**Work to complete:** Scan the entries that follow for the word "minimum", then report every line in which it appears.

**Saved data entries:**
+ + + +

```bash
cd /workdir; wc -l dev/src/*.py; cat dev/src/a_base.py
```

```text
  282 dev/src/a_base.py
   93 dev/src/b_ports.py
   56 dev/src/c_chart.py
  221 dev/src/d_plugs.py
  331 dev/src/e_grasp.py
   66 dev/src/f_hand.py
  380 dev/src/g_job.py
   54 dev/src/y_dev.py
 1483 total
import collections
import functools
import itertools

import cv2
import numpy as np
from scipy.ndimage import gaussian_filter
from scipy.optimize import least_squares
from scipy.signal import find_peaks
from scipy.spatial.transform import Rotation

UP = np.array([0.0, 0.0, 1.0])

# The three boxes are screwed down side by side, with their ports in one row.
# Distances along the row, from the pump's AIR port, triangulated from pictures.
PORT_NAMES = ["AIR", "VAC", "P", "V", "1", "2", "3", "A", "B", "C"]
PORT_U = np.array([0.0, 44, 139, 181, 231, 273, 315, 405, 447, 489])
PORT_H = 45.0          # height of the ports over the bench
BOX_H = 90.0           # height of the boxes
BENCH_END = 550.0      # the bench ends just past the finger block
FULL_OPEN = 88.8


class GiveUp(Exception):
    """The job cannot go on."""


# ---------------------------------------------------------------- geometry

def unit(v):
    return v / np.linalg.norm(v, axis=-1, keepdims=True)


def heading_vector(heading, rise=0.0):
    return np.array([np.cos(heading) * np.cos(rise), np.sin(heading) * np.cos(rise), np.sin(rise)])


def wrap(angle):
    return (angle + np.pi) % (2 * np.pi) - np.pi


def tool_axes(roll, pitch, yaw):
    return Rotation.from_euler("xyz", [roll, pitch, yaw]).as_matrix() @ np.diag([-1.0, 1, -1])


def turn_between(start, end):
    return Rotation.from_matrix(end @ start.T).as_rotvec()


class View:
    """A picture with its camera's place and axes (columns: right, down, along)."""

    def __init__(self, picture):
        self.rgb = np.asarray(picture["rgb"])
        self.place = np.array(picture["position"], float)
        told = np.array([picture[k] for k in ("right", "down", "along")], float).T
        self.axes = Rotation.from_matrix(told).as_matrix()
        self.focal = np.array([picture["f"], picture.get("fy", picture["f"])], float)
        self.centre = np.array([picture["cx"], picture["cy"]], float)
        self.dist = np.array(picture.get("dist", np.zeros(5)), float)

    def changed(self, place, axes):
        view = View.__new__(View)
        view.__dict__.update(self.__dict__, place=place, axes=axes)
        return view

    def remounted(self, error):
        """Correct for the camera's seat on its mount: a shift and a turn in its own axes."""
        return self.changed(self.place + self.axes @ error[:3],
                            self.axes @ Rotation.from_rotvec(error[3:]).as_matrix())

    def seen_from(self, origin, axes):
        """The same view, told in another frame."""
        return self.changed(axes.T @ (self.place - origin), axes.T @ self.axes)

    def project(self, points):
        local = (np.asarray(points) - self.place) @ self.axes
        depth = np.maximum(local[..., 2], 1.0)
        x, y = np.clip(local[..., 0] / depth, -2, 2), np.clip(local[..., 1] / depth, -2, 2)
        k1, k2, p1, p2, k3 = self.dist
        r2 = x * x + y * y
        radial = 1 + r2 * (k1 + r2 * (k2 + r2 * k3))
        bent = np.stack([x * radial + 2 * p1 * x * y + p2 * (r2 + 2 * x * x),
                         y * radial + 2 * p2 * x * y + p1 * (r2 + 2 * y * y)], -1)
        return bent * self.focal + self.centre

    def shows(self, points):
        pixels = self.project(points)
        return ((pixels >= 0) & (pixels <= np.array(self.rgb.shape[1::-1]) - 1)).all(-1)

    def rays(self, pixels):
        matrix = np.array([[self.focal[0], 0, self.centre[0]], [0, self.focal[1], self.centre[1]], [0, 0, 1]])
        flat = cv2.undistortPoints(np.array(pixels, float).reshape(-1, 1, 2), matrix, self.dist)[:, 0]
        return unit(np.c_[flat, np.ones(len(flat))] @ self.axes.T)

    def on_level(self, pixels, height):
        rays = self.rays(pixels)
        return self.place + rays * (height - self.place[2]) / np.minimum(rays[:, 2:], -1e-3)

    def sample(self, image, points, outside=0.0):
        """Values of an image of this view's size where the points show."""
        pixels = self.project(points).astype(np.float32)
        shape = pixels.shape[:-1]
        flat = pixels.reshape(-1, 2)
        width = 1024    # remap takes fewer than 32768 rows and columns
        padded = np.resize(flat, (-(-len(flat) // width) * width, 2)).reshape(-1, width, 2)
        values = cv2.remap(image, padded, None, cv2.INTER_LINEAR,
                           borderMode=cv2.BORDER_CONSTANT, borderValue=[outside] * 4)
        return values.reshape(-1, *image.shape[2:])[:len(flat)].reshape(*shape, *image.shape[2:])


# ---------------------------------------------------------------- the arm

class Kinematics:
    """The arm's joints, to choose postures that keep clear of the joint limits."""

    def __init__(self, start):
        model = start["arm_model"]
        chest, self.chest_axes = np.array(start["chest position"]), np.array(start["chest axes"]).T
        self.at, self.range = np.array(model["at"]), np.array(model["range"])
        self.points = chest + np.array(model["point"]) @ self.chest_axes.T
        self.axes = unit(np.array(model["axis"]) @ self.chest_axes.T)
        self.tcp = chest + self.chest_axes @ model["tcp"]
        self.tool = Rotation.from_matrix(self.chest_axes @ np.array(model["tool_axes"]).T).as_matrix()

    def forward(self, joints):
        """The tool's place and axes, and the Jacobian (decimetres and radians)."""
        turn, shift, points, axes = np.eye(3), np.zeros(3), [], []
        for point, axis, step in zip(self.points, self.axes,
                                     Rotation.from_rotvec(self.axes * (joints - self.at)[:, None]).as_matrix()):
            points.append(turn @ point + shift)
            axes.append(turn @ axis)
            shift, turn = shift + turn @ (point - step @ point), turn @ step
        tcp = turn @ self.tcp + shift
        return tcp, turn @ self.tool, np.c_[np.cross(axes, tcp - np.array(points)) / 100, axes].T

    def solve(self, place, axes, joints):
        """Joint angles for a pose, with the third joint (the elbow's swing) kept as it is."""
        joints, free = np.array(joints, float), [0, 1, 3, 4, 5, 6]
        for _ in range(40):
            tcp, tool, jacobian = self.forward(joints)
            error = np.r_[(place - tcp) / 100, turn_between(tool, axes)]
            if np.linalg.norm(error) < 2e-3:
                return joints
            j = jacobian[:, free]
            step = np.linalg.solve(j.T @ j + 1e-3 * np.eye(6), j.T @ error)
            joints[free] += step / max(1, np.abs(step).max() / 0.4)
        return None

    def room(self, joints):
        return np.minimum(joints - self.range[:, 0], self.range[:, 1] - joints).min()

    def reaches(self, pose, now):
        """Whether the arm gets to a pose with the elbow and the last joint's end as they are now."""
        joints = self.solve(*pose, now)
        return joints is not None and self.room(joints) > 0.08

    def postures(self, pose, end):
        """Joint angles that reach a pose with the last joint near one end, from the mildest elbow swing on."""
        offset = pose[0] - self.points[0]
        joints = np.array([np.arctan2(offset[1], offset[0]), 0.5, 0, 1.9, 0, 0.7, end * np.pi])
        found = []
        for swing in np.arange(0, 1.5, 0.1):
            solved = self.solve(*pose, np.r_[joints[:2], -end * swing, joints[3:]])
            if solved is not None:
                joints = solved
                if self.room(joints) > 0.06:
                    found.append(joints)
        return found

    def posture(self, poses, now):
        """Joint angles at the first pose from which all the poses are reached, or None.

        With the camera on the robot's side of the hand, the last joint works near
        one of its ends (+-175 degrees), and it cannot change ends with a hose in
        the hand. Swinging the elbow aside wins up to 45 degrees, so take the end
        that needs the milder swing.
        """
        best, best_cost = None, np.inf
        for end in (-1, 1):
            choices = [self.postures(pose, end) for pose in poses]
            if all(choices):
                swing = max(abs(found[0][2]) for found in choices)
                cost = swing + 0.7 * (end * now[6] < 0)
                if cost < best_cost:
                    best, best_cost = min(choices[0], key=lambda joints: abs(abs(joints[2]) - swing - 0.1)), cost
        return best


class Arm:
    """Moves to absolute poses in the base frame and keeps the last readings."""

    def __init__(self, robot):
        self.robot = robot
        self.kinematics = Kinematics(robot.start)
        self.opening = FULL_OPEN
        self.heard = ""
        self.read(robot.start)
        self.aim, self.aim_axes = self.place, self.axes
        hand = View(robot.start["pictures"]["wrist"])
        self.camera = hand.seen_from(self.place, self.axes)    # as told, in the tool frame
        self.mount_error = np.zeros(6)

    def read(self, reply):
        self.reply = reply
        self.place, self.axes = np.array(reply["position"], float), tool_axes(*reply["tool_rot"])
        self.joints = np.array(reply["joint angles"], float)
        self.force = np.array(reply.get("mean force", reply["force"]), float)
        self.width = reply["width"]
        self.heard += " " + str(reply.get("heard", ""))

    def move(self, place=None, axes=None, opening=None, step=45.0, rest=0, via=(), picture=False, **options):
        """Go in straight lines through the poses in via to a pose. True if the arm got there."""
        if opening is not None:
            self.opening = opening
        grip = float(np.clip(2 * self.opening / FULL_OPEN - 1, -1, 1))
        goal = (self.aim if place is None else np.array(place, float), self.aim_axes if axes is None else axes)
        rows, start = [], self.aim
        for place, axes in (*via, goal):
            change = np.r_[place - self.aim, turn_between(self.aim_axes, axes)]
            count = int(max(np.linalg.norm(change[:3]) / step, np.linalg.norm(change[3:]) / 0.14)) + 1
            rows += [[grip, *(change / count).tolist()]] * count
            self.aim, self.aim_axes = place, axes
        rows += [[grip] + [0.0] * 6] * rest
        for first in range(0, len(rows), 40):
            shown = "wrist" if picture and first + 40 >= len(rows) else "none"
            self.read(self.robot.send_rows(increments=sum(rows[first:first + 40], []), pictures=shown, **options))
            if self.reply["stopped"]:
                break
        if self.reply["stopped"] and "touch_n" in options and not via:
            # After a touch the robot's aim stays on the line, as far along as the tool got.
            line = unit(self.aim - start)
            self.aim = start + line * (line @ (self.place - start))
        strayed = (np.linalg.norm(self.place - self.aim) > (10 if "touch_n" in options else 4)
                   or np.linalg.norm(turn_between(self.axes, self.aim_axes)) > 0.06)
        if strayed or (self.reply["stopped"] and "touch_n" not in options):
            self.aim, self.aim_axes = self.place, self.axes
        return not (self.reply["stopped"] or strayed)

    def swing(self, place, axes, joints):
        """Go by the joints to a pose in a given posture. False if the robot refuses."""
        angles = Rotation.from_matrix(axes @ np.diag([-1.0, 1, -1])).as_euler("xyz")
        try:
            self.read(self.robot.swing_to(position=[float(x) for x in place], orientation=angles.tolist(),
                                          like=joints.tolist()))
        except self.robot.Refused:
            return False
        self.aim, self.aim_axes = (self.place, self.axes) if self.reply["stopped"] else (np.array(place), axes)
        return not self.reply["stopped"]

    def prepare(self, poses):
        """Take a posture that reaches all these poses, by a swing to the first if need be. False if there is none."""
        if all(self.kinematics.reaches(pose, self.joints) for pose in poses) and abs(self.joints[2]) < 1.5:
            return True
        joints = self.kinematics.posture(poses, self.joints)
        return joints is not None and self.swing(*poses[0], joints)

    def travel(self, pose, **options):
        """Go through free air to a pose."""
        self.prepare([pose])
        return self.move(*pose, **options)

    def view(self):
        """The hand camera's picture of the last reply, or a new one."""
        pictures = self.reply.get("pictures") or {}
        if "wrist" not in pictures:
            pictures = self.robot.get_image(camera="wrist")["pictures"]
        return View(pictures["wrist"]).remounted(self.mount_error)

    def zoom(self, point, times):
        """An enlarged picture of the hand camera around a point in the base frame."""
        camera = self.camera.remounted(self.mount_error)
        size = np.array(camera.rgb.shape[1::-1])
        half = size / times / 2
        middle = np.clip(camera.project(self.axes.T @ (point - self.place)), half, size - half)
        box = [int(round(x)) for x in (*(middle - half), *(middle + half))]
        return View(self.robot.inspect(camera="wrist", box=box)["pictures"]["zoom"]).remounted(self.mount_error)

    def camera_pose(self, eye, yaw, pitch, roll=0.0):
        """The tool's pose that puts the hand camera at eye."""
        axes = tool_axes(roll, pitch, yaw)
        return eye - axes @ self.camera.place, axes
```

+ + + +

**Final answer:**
        return self.place + rays * (height - self.place[2]) / np.minimum(rays[:, 2:], -1e-3)
        return np.minimum(joints - self.range[:, 0], self.range[:, 1] - joints).min()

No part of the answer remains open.